There are three subgroups, where one element is from {\(\gamma\)} and the other two nontrivial elements are from {\(\alpha\)} correponding to the two adjacent transposition from the element. For example, \(\lbrace id,(1,2)(3,4),(1,2),(3,4) \rbrace\).

### 4.Subgroups of order 6

\(2=p \mid 2=3-1=q-1\), thus we cannot claim using corollary to Sylow’s Theorem that the subgroup is abelian. However, as no element of \(S_4\) is of order 6, thus \(S_4\) has no abelian subgroup of order 6 by FTFAP.

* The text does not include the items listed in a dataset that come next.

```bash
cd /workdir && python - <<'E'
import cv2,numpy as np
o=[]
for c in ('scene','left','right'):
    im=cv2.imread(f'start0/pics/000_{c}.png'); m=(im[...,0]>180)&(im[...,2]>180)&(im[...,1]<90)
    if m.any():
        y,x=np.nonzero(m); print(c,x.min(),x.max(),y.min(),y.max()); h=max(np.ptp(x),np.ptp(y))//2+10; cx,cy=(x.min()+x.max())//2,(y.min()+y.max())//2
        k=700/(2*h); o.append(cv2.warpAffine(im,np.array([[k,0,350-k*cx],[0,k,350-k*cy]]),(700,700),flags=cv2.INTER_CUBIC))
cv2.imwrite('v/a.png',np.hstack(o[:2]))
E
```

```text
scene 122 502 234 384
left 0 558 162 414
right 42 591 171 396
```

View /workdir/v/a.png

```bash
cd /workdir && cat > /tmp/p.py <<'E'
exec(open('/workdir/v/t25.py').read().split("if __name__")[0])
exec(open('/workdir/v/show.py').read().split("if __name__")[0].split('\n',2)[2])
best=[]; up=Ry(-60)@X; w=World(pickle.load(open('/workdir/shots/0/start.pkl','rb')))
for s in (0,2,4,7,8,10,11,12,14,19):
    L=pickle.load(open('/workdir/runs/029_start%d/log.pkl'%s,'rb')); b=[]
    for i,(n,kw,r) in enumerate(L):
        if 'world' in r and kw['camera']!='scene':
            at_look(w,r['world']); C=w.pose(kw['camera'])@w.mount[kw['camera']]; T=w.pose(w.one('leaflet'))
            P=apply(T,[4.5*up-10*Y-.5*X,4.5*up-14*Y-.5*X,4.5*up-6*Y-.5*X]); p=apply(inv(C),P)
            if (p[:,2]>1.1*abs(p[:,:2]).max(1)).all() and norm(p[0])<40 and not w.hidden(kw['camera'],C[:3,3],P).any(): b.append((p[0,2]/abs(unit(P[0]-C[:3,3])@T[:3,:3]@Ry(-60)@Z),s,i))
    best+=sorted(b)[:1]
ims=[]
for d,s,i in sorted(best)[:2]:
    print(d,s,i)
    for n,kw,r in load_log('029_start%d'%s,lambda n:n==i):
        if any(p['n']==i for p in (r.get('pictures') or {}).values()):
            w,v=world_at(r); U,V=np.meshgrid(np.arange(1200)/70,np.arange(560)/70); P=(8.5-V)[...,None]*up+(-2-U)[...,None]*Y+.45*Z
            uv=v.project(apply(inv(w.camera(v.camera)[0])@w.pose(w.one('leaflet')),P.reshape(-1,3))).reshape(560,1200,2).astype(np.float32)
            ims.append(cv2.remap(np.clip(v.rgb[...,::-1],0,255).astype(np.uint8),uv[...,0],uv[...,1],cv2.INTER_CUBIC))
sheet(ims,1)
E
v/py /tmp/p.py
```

Using brute force approach or semidirect product \(H\) of order 2 and a normal subgroup \(N\) of order 3, we may claim that \(H=S_3\) up to isomorphism. Thus \(S_4\) has four subgroups of order 6.

### 5.Subgroups of order 8

Subgroups of order 8 are 2-Sylow subgroups of \(S_4\). Sylow’s third theorem tells us there are 1 or 3 2-Sylow subgroups. Case \(r=1\) can be ruled out, otherwise \(H\) is a normal subgroup in \(S_4\), but there is no such union(group) of conjugacy classes whose cardinality is 8. Thus \(r=3\).

H is not normal in \(S_4\), thus H is not abelian. Lemma to Sylow’s First Theorem gives us that center of H, Z, satisfies \(Z \cong \mathbb{Z_2}\) and \(G/Z \cong \mathbb{Z_2} \times \mathbb{Z_2}\). Refer back to subgroups of order 4(Section 3.2), we may simply use composition of \(H^{(2)}\) and \(\alpha\) to get the three subgroups, e.g., \(\lbrace H^{(2)}, (1,2) H^{(2)}\rbrace\).

### 6.Subgroups of order 12

\([G:H]=2\), thus \(H^{(1)}\) is a normal subgroup in \(S_4\). Check the cardinality of conjugacy classes, we can get, there exists only one subgroup of order 12, i.e., \(\lbrace e \rbrace \cup \lbrace \beta \rbrace \cup \lbrace \gamma \rbrace\).

In fact, \(H^{(1)} \cong A_4\) the alternating subgroup: elements of \(H^{(1)}\) are even permutations.

# Discussion

### 1. \(S_4\) is a solvable group.

Generate the commutator subgroup sequence, and we can get, \(S_4 = H^{(0)} \supset H^{(1)} \subset H^{(2)} \supset H^{(3)} = \lbrace e \rbrace\).